In fall 2019, I gathered the university’s top academic and administrative leaders and launched a process to craft a new strategic plan, making sure the entire university community had input. If this plan was to be successful, it would have to be built on a culture that is based on shared values supported by effective shared governance, honest and open conversation, respect for differing opinions, collection and analysis of facts, and collaborative approaches to problem-solving.

Our new strategic plan is the product of hours of hard work and thoughtful deliberation by great leaders, committed students, talented faculty, innovative researchers, committed staff and corporate and community partners. We immersed ourselves in focused conversation, listening carefully to one another and exploring the strategic horizon of this university. This hard work is necessary in order to cultivate a shared vision of our future and to initiate sustainable change.

Our culture must embrace the ideals of respect, empathy, humility and integrity spoken in the Carolinian Creed. These values embrace an ethic that forms the moral foundation for our campus culture as we work to ensure that the university remains an innovative, welcoming destination for tomorrow’s students, researchers, entrepreneurs, game-changers and leaders. By serving the people of the great state of South Carolina, we will become the nation’s preeminent flagship university – that is our vision, and that is our Path to Excellence.

Excellence is the opposite of mediocrity. Excellence drives us to stretch and grow, moving into areas we are unfamiliar and uncomfortable with, while making mistakes and learning from them, in order to become stronger as a result. Excellence cannot be limited to just a few areas; it must be abundant, and it must permeate every aspect of this institution: classroom, board room, laboratory, office, field, court, stage, and every space in between.

Excellence is definitely at work at the University of South Carolina.

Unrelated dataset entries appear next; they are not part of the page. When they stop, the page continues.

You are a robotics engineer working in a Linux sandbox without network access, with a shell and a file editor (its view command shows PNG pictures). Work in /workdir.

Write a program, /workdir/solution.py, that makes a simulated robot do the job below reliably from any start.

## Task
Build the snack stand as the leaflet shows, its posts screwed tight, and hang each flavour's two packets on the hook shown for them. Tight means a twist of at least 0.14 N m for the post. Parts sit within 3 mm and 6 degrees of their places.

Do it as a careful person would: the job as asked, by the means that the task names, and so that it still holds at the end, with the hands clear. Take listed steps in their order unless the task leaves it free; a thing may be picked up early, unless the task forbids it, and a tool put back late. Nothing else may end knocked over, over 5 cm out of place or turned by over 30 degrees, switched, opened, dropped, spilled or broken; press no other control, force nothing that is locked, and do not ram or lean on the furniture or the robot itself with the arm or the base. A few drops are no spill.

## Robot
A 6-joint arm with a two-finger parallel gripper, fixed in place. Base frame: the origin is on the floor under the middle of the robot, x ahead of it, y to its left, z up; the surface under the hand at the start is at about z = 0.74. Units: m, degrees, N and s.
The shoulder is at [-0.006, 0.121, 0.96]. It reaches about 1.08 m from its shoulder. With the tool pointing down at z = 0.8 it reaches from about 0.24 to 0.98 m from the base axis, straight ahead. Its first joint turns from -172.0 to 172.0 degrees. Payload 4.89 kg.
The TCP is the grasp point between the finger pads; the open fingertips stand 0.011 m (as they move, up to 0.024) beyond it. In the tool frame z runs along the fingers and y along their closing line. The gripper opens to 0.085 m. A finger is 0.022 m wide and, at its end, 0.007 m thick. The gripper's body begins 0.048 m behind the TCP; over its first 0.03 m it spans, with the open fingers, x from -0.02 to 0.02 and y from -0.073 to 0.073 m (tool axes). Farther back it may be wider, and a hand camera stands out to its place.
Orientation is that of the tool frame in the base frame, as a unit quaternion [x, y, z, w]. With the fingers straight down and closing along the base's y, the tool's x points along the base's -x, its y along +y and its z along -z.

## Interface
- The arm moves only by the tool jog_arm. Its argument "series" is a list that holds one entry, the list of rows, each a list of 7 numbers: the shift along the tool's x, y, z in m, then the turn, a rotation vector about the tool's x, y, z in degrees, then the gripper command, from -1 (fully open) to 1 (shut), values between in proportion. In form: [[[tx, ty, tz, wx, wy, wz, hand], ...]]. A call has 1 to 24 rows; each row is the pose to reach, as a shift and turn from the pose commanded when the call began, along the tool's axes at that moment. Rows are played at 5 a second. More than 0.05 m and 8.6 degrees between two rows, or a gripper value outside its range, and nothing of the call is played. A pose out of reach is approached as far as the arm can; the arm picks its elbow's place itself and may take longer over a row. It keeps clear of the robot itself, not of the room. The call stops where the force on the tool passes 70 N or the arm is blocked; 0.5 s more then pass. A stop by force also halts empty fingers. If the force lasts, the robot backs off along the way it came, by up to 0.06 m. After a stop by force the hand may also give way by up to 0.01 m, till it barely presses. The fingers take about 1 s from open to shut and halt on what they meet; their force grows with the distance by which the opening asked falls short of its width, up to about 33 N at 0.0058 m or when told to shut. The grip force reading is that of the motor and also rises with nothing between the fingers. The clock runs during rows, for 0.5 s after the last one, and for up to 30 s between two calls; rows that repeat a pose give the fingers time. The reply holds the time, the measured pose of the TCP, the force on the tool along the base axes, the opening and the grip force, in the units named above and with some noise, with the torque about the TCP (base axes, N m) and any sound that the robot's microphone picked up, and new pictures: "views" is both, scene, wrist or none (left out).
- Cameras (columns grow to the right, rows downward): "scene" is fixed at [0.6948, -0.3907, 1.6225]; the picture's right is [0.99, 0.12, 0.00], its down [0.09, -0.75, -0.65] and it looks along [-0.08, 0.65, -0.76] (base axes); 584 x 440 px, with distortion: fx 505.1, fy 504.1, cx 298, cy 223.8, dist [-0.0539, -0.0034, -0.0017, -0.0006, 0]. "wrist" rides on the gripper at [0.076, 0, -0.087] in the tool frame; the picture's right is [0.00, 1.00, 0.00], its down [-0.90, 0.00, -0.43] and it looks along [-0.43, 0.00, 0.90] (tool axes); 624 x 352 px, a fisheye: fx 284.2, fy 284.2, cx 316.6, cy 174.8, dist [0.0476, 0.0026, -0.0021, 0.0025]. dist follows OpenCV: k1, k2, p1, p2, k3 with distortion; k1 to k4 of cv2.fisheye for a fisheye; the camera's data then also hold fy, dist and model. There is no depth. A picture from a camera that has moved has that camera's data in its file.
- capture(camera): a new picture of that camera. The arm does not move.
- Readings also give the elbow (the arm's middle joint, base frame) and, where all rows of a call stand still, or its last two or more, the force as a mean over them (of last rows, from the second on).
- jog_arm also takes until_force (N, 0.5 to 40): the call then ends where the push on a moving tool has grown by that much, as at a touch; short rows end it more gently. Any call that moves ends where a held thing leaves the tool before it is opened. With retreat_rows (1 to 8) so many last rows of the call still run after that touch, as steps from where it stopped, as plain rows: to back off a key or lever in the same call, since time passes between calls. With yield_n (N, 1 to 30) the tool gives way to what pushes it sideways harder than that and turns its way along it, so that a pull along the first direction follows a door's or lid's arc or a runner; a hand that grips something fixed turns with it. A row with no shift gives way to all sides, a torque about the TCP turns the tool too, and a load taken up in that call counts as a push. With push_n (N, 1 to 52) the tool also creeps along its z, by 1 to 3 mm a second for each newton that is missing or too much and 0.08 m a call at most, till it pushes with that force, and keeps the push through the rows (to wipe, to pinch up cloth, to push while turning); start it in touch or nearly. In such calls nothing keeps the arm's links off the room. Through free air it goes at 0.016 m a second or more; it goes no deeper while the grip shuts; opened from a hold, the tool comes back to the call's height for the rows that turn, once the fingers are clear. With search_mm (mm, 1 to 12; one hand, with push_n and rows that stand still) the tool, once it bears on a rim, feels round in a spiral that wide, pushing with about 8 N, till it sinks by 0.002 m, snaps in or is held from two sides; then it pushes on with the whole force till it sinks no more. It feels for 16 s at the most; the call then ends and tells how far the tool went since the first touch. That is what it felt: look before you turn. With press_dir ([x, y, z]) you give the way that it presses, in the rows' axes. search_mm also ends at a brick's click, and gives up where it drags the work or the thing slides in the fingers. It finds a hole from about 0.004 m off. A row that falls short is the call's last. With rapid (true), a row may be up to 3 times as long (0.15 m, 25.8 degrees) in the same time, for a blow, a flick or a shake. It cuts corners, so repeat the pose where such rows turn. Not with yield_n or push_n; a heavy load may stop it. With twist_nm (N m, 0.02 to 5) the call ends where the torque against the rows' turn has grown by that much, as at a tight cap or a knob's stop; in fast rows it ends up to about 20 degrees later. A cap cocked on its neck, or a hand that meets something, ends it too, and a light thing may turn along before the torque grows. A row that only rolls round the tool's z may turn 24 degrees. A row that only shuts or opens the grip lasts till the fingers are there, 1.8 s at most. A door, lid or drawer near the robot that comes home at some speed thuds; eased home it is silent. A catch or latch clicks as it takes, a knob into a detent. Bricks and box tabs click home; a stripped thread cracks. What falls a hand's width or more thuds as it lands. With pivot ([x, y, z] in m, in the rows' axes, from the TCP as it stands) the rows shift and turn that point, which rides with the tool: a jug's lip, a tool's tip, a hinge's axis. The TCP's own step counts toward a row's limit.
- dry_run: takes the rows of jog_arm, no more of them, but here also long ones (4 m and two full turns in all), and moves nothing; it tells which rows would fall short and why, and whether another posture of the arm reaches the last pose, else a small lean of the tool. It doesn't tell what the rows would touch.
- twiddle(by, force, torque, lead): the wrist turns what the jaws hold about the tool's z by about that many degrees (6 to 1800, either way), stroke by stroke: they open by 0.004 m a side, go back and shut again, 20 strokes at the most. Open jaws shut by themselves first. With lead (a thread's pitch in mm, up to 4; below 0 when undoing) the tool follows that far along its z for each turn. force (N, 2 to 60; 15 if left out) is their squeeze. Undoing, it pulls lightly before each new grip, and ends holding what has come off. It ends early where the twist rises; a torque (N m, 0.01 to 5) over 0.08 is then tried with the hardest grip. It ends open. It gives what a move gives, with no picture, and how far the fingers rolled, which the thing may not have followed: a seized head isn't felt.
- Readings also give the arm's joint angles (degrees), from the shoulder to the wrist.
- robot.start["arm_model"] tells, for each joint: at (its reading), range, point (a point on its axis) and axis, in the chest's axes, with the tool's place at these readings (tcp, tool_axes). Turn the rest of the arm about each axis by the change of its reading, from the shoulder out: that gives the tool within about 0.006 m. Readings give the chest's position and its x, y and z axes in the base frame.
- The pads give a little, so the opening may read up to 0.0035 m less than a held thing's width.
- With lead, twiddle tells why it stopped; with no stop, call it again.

• According to U.S. News and World Report, we are, once again, the number one public for first-year experience;

• And the Moore School is, once again, ranked number one in undergraduate international business and number one in graduate international business;

• Our Ph.D. program in Exercise Science is ranked number one;

• We were also named the number one sport science university in the nation and number 11 in the world by the Academic Rankings of World Universities;

• Our honors college once again has the top ranking, scoring 5 out of 5, in the just-published 2020 edition of Inside Honors, the only data-based assessment source for honors colleges. Because the Honors College depends on every other college for course faculty, research direction, and mentoring students, this remarkable accomplishment is really, in truth, an accomplishment of the entire campus.

• Last year our women’s basketball and our women’s soccer teams, under the excellent leadership of Coach Dawn Staley and Coach Shelley Smith, won regular season and tournament SEC championships;

• The women’s basketball team finished the season ranked number one in both national polls for the first time in program history. The women spent 10 weeks on top of the AP poll – the most of any team during the season.

• And frankly I think we Gamecocks are bold enough to believe that our women’s basketball team was indeed the national champion last year.

• Finally, the Spring 2020 semester brought a 3.7 cumulative GPA for student-athletes, the highest in school history and the 27th straight semester of a cumulative 3.0 GPA or higher. We have led the SEC Academic Honor Roll for the last five years.

The strategic plan calls all of us – students, faculty and staff systemwide; every college and school; every chair, division and department; all of us, to rise to new levels of excellence.

The first priority of the strategic plan reminds us that in order to truly meet our obligation as South Carolina’s flagship, the path into our institution must be a wide one. This path must ensure access and affordability, and it must attract a student body that is reflective of the state we serve. This path has multiple access points both geographically and technologically, and it must lead our students to broader thinking, improved analytical skills, and increased research opportunities. Essentially, our students’ academic experiences must reflect a real-world approach that effectively combines the classroom and the workplace.

The second priority focuses on recruiting and retaining a diverse, world-class faculty who are excellent instructors and recognized scholars.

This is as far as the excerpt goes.